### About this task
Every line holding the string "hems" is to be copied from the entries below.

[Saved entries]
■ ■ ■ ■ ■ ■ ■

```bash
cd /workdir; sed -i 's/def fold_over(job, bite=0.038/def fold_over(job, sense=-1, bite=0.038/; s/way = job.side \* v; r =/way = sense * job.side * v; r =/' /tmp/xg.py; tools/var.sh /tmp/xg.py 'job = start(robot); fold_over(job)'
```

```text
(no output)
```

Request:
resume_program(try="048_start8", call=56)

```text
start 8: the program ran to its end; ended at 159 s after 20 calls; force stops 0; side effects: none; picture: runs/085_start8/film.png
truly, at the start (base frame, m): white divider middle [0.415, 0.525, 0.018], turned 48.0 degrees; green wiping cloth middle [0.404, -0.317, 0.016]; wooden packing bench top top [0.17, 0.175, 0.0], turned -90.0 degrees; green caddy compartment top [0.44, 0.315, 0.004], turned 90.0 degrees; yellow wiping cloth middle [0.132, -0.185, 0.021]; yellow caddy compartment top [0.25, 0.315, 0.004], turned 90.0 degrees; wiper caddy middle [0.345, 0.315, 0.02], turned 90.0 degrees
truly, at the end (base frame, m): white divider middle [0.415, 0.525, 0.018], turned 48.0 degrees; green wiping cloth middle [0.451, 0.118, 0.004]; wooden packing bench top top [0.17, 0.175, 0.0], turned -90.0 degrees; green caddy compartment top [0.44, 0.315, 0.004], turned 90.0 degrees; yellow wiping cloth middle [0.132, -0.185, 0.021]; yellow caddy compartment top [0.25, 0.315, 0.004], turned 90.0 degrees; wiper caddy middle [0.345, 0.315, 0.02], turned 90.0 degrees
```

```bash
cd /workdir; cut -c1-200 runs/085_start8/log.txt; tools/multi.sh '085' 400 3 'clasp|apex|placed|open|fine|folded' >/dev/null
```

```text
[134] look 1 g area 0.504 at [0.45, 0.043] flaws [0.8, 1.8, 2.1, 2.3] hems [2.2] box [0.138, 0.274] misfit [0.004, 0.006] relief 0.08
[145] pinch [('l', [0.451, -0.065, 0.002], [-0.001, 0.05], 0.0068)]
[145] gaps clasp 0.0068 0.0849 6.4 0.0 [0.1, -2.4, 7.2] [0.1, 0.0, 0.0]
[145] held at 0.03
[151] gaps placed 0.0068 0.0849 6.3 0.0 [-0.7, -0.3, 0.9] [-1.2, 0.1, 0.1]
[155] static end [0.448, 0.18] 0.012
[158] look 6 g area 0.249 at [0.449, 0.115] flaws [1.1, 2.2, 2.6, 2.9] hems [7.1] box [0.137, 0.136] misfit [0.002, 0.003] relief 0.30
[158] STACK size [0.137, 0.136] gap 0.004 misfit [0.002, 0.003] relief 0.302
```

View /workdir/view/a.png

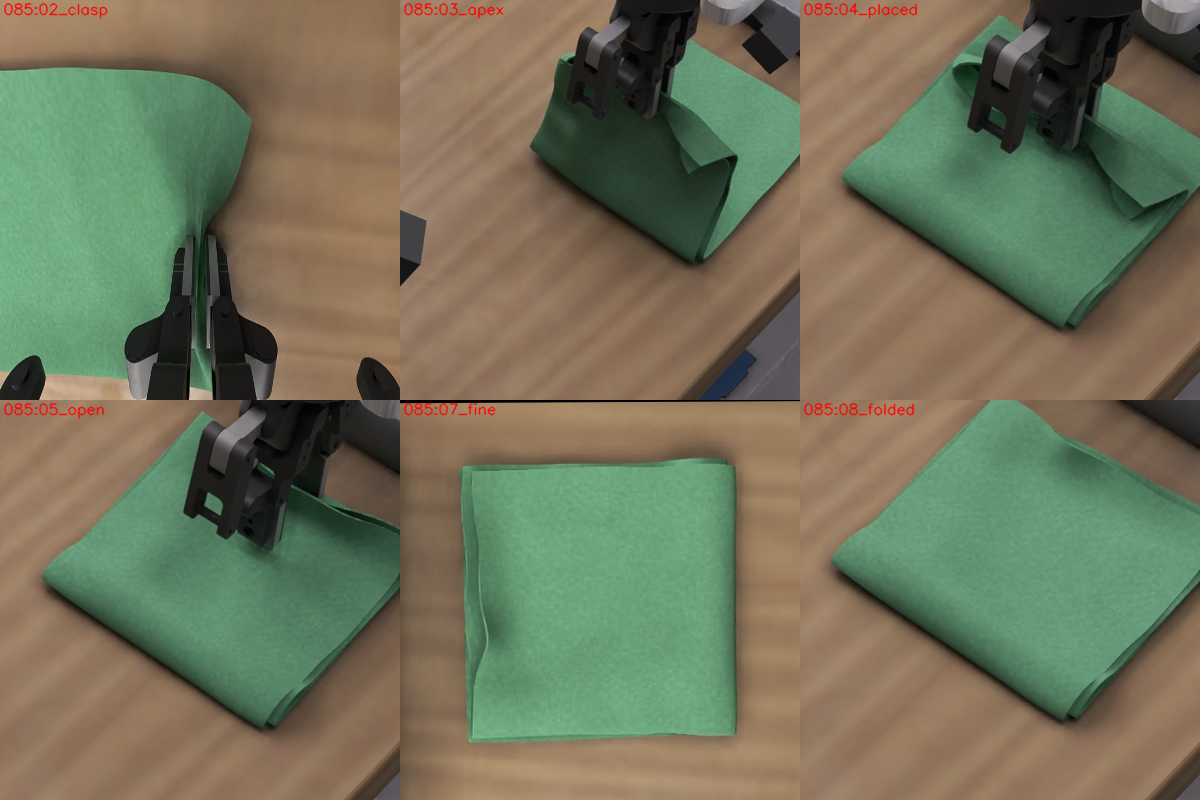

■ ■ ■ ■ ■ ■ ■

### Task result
[134] look 1 g area 0.504 at [0.45, 0.043] flaws [0.8, 1.8, 2.1, 2.3] hems [2.2] box [0.138, 0.274] misfit [0.004, 0.006] relief 0.08
[158] look 6 g area 0.249 at [0.449, 0.115] flaws [1.1, 2.2, 2.6, 2.9] hems [7.1] box [0.137, 0.136] misfit [0.002, 0.003] relief 0.30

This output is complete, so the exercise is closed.